Les barrières formellement instituées à l’entrée de l’enseignement supérieur ne constituent cependant pas les seuls obstacles à la poursuite d’études après le bac. L’étude de la sélection formelle oublie notamment les jeunes qui se sont auto-sélectionnés, ceux dont les goûts et les ambitions ont été réfrénés par l’entourage, ou ceux dont la sélection est restée invisible parce qu’opérée selon des contraintes de proximité géographique, de capacité financière ou d’accès à l’information, entre autres [1]. Cette conjonction d’influences amène les jeunes issus des milieux populaires à exprimer des aspirations scolaires moins ambitieuses que celles des élèves plus favorisés. Ainsi, par exemple, en 2018, six bacheliers professionnels sur dix ont arrêté leurs études après leur bac (cf. Encadré 1) : outre le fait que le baccalauréat professionnel soit initialement dédié à l’entrée sur le marché du travail, ces sorties du système éducatif relèvent à la fois de la sélection informelle – les choix et les ambitions scolaires, les freins socioéconomiques à la poursuite d’études – et de la sélection formelle – les autorisations d’inscription dans l’enseignement supérieur.

Peu de travaux s’intéressent aux effets de la sélection formelle sur les premières années de vie active des « recalés » du supérieur. L’enquête Génération (sortants de 2013 interrogés en 2016) permet d’appréhender cette population. Ces bacheliers déclarent, parmi d’autres motifs, être entrés sur le marché du travail suite à un refus dans la formation de leur choix. Ils ont donc subi la sélection formelle ainsi que la sélection informelle puisqu’ils ont décidé d’abandonner leurs études plutôt que de s’inscrire dans une formation librement accessible. Cette catégorie de « recalés », qui intègre dans sa définition une dimension subjective, est comparée dans cette étude à deux autres groupes de bacheliers, sortis du système éducatif la même année et ayant pour principal point commun d’avoir intégré le marché du travail avec un baccalauréat comme plus haut diplôme. 

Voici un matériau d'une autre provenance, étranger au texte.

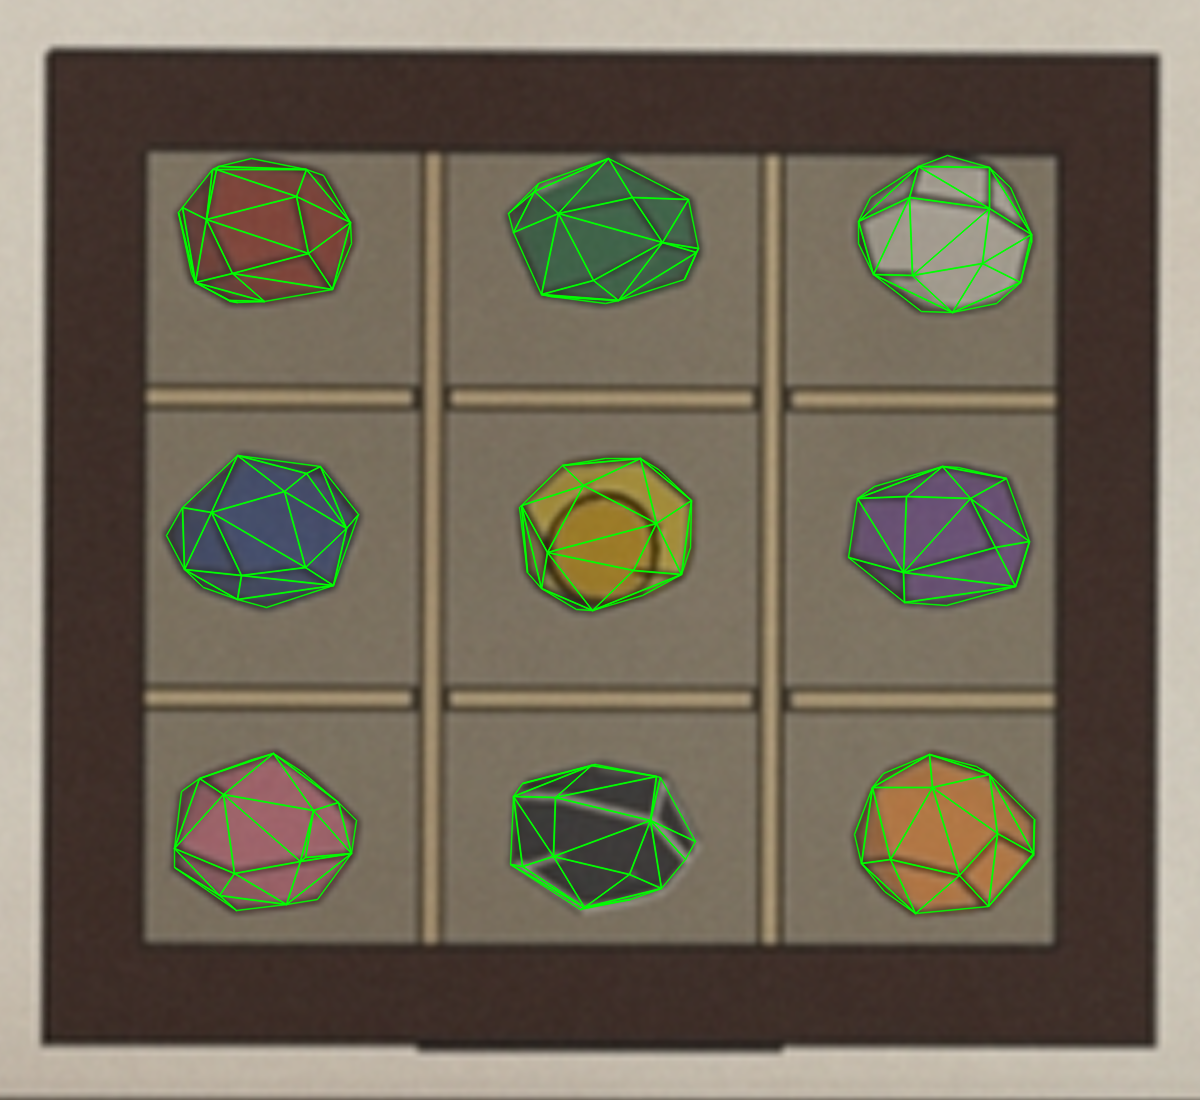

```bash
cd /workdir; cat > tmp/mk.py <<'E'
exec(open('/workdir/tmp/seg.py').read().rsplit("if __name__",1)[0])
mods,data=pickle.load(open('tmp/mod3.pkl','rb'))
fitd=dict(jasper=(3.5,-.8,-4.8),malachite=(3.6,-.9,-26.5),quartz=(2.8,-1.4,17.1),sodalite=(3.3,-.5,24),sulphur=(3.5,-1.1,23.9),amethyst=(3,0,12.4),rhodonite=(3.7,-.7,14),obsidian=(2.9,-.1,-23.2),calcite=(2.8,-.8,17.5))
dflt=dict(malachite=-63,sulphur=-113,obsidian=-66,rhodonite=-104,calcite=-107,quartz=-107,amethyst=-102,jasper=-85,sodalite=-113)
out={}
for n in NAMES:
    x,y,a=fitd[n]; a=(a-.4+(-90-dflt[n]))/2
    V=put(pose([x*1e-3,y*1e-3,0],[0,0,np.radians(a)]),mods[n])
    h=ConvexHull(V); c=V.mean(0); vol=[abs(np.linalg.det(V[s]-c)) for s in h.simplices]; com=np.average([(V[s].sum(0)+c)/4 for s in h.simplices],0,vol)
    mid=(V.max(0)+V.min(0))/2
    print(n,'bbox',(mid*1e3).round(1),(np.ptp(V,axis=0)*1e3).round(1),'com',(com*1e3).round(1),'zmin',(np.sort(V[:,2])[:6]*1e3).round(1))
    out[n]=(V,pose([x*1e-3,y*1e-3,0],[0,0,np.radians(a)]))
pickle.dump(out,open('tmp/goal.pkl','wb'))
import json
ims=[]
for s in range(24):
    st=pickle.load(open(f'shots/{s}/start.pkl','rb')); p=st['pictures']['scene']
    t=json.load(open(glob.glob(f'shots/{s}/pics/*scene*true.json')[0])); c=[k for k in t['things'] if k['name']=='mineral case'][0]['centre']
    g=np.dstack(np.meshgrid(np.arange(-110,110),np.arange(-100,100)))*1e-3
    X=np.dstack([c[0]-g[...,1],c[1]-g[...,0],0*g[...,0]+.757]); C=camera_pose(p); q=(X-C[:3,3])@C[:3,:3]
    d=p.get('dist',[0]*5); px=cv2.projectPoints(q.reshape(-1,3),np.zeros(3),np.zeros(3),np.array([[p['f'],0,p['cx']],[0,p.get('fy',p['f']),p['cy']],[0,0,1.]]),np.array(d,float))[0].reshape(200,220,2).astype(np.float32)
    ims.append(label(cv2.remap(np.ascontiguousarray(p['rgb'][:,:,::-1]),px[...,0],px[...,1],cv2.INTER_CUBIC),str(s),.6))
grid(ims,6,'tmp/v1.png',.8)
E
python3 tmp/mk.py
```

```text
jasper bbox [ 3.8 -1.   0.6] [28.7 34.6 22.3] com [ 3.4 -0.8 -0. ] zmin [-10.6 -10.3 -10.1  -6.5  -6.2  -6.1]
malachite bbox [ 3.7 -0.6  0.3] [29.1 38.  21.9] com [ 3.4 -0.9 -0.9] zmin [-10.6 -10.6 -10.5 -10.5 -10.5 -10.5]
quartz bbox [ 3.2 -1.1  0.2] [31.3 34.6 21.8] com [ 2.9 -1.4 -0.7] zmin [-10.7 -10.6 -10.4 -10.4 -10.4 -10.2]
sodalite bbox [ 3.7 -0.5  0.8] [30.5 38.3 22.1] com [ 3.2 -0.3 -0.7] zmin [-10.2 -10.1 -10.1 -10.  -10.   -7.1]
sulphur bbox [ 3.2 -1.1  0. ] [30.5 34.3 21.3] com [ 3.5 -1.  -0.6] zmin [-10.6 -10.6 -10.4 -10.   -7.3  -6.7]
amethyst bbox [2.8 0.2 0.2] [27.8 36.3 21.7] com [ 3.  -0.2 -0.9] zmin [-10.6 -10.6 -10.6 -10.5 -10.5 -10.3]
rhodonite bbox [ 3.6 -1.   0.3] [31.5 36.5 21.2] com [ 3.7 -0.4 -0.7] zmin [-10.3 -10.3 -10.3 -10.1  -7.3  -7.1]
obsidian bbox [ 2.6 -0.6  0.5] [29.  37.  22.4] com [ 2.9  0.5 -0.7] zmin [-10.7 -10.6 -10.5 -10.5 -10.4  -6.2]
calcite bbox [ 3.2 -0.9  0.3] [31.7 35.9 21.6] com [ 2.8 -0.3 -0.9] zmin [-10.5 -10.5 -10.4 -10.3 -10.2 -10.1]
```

Des « recalés » défavorisés aux ambitions d’études modestes

Le premier de ces groupes rassemble les bacheliers ayant arrêté leurs études pour d’autres raisons que la mention d’un refus de l’institution. En 2013, ce groupe rassemble un peu plus de 100 000 jeunes, dont une majorité de garçons. Le plus souvent, ils mentionnent avoir arrêté leurs études car ils voulaient entrer dans la vie active. On dira d’eux par commodité qu’ils « n’ont pas souhaité poursuivre », même si leurs souhaits sont certainement moins réductibles que cela. Ils ont pu subir une sélection informelle à travers une moindre connaissance des formations existantes, la dissuasion de leur entourage familial ou scolaire, la complexité logistique et financière de poursuivre les études, etc. Les trois quarts d’entre eux sont titulaires d’un baccalauréat professionnel et ils sont plus d’une moitié à avoir un père ouvrier ou employé ou une mère peu diplômée (cf. Encadré 2). 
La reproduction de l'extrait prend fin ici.